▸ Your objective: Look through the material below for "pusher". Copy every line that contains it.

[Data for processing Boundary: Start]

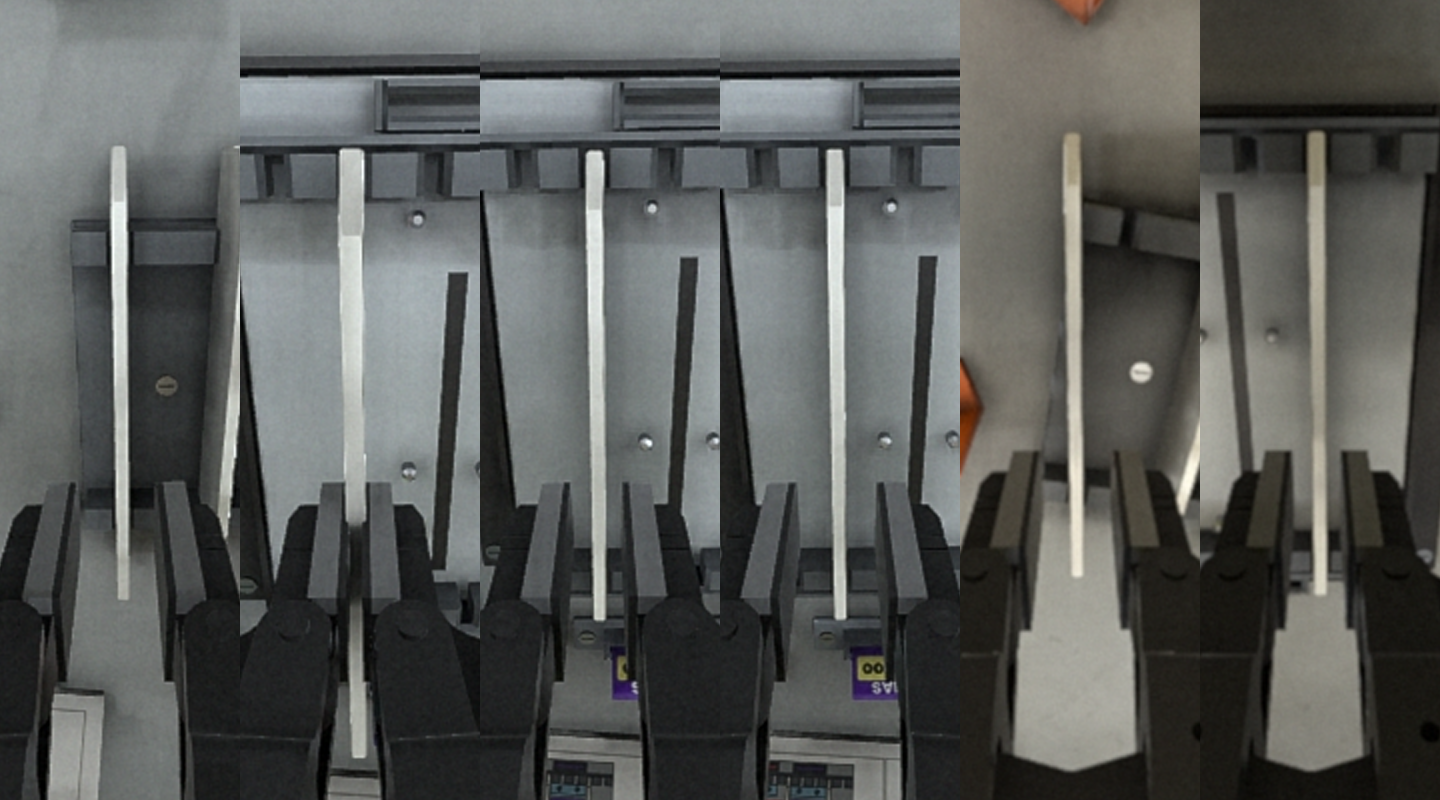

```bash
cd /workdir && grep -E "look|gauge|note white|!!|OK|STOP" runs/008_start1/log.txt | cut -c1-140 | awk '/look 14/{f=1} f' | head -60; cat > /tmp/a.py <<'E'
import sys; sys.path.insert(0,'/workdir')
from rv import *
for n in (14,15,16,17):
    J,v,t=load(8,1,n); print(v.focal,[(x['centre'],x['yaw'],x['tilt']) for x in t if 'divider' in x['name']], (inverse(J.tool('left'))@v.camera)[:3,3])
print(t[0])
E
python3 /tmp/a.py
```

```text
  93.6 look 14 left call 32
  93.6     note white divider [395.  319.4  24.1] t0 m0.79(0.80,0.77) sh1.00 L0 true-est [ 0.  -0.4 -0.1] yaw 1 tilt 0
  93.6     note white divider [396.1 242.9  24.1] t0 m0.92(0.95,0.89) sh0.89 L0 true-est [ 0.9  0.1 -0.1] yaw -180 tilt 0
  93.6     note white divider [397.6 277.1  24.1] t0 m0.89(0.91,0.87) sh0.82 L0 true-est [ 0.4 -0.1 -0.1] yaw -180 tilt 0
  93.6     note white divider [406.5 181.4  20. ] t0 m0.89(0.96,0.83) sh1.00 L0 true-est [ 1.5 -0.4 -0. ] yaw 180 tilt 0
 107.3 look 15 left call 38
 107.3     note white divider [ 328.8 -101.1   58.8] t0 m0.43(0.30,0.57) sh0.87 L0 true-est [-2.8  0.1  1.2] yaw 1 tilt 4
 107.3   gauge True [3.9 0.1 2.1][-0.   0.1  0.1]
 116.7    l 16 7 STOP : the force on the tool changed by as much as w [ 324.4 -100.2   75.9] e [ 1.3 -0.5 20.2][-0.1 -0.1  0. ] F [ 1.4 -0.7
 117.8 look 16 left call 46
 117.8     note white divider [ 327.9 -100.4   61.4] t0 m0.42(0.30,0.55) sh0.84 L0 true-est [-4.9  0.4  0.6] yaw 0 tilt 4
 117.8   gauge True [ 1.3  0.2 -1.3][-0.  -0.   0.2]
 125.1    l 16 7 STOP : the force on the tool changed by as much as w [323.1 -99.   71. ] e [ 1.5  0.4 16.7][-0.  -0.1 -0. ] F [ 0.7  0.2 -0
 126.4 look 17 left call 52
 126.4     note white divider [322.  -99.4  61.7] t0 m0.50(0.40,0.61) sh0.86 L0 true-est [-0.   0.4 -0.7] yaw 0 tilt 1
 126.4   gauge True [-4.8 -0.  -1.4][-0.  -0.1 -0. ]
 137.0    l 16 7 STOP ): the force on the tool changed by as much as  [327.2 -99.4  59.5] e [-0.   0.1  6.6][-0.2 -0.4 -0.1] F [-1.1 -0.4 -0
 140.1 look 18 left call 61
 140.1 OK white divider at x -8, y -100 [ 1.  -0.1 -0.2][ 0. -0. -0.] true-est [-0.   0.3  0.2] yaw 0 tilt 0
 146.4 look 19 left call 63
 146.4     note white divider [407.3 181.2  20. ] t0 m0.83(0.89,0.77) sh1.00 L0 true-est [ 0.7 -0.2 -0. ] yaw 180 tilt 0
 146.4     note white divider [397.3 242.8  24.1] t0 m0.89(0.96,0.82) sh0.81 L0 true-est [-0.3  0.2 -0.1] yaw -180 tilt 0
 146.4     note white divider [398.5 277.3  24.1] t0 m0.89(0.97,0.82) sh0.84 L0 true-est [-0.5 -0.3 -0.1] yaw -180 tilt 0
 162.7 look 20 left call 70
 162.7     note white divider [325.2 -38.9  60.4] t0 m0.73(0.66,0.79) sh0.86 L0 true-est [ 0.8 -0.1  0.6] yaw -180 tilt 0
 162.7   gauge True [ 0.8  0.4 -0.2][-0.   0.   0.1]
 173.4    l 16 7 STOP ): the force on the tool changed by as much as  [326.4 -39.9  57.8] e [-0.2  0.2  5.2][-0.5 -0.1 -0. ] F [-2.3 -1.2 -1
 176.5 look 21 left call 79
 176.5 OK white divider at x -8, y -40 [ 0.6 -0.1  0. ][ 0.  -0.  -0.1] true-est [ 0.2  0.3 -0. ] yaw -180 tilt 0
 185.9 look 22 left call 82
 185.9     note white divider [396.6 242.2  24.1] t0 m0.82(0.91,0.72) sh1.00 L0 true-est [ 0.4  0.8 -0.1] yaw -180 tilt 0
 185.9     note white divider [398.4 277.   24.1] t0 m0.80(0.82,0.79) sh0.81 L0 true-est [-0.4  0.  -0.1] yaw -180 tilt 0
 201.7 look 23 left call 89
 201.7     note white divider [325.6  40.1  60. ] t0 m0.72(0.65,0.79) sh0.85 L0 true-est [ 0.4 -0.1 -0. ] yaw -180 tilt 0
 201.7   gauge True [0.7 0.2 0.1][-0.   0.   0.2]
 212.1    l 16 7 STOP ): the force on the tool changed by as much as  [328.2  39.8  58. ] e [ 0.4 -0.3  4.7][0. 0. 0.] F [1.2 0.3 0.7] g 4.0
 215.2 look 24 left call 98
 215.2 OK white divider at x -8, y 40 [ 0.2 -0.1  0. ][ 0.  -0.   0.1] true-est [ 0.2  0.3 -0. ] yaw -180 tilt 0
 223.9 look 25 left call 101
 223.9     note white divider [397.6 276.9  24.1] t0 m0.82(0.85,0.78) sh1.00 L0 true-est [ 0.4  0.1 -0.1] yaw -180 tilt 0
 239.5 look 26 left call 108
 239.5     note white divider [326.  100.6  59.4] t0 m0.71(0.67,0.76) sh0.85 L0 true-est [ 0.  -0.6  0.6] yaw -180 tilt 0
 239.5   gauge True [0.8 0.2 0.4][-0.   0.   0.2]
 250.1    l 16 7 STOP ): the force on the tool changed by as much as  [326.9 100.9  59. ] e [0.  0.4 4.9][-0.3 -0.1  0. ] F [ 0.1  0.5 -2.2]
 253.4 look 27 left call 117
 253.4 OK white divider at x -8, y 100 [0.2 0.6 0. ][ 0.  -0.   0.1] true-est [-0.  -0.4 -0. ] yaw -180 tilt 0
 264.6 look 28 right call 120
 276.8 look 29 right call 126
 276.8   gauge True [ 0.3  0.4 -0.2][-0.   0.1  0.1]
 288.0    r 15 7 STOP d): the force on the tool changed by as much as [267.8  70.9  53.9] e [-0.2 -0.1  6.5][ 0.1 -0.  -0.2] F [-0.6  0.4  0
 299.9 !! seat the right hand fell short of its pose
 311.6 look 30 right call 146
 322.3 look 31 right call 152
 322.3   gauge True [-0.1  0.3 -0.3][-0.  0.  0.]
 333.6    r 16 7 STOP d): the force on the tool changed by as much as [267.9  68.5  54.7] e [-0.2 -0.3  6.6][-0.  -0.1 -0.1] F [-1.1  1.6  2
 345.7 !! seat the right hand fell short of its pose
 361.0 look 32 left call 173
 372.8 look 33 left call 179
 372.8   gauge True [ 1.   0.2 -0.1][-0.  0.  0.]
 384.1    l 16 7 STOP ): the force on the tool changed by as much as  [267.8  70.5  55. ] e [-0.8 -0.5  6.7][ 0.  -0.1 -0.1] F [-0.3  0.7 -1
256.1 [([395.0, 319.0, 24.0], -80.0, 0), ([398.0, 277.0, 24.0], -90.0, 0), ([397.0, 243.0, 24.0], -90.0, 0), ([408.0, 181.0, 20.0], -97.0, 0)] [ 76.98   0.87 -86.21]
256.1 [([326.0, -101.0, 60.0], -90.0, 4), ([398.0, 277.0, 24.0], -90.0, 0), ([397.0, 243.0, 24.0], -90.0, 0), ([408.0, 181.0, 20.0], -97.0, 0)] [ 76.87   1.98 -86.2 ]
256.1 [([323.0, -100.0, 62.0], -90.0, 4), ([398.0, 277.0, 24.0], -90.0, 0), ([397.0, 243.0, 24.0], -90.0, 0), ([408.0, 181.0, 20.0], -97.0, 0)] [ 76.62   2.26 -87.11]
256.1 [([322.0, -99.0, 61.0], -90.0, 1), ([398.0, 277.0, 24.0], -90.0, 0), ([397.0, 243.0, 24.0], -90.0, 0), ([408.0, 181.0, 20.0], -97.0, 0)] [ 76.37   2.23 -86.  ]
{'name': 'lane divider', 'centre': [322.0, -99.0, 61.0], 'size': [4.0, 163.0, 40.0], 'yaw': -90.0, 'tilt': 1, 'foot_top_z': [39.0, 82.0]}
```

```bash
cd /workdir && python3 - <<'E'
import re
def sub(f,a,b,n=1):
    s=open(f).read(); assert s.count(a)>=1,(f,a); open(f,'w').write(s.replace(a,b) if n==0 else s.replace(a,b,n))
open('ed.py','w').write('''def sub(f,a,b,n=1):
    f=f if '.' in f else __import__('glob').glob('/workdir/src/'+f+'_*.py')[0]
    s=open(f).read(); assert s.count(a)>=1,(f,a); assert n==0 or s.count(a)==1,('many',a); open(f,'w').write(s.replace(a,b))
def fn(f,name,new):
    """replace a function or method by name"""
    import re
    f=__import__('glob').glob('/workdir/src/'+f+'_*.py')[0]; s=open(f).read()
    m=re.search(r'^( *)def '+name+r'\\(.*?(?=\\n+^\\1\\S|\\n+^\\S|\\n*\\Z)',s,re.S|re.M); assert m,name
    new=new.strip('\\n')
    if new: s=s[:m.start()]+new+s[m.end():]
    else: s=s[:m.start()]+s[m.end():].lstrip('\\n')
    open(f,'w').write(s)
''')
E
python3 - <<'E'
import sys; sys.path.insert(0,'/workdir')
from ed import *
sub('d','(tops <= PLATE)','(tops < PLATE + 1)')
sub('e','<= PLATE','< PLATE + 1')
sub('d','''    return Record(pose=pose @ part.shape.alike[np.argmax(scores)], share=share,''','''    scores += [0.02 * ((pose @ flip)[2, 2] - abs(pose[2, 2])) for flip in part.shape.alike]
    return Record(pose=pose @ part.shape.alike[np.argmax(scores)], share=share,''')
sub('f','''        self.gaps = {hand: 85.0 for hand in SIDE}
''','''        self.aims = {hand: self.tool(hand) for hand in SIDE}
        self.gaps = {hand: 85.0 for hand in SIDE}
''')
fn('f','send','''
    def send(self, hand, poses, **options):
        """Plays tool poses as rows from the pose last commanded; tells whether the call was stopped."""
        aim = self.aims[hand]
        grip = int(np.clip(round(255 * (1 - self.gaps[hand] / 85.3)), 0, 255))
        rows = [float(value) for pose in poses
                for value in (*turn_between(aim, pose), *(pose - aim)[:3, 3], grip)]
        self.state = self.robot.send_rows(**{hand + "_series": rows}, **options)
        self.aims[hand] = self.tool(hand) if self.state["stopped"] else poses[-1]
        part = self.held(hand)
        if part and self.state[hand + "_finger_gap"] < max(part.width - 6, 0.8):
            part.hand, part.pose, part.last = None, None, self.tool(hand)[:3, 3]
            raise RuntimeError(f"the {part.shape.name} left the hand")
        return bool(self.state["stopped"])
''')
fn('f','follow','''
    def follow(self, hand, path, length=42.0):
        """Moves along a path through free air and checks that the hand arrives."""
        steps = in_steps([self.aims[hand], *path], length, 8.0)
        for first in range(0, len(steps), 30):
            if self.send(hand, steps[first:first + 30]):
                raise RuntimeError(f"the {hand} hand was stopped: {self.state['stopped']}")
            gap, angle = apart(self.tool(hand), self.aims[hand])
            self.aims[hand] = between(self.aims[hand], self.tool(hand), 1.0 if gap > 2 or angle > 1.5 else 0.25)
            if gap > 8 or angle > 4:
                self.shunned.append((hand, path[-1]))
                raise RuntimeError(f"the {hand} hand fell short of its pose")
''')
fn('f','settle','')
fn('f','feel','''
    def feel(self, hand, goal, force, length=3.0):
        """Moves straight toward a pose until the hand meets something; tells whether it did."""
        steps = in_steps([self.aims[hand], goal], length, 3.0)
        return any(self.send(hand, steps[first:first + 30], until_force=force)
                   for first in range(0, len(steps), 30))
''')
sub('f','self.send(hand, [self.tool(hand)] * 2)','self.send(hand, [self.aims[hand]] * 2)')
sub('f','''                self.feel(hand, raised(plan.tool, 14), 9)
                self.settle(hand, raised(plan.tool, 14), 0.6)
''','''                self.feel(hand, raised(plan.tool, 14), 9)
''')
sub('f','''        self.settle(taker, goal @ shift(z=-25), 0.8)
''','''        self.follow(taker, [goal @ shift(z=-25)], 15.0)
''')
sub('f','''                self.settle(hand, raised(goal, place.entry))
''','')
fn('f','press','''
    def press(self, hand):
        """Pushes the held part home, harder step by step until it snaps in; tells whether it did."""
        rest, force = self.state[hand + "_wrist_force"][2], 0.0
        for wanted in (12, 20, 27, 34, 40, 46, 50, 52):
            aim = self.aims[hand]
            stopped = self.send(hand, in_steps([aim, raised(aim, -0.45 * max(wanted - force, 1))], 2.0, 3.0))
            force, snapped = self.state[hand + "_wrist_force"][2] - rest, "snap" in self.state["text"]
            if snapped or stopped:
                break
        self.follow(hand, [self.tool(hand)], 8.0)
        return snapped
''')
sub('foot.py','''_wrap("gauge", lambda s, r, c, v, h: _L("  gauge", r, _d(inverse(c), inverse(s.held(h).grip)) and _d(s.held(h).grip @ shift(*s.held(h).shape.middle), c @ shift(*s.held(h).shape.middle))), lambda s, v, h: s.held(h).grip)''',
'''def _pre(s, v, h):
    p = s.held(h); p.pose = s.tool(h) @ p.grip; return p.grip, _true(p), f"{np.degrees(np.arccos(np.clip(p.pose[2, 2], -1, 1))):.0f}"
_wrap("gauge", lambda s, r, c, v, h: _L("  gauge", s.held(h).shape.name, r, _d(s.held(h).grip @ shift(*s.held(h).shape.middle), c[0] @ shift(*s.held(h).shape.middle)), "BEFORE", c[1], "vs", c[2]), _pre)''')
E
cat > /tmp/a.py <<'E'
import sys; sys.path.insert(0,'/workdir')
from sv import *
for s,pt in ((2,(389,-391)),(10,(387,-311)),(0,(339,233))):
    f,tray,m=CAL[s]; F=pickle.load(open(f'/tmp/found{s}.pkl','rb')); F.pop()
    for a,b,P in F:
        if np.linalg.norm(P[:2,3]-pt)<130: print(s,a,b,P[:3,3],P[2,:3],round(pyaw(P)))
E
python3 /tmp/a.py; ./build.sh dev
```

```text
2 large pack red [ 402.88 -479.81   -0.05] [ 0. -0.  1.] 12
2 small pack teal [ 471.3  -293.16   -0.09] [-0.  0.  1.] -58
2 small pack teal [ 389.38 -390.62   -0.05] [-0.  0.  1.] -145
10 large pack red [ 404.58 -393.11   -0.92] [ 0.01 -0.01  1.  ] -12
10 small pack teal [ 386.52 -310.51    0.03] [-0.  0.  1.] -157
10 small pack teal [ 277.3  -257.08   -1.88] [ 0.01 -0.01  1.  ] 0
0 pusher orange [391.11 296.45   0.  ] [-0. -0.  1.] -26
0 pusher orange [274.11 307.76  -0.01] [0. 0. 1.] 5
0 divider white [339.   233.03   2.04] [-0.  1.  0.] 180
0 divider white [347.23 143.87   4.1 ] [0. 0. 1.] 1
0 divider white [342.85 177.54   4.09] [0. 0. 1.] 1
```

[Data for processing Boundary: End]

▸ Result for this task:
0 pusher orange [391.11 296.45   0.  ] [-0. -0.  1.] -26
0 pusher orange [274.11 307.76  -0.01] [0. 0. 1.] 5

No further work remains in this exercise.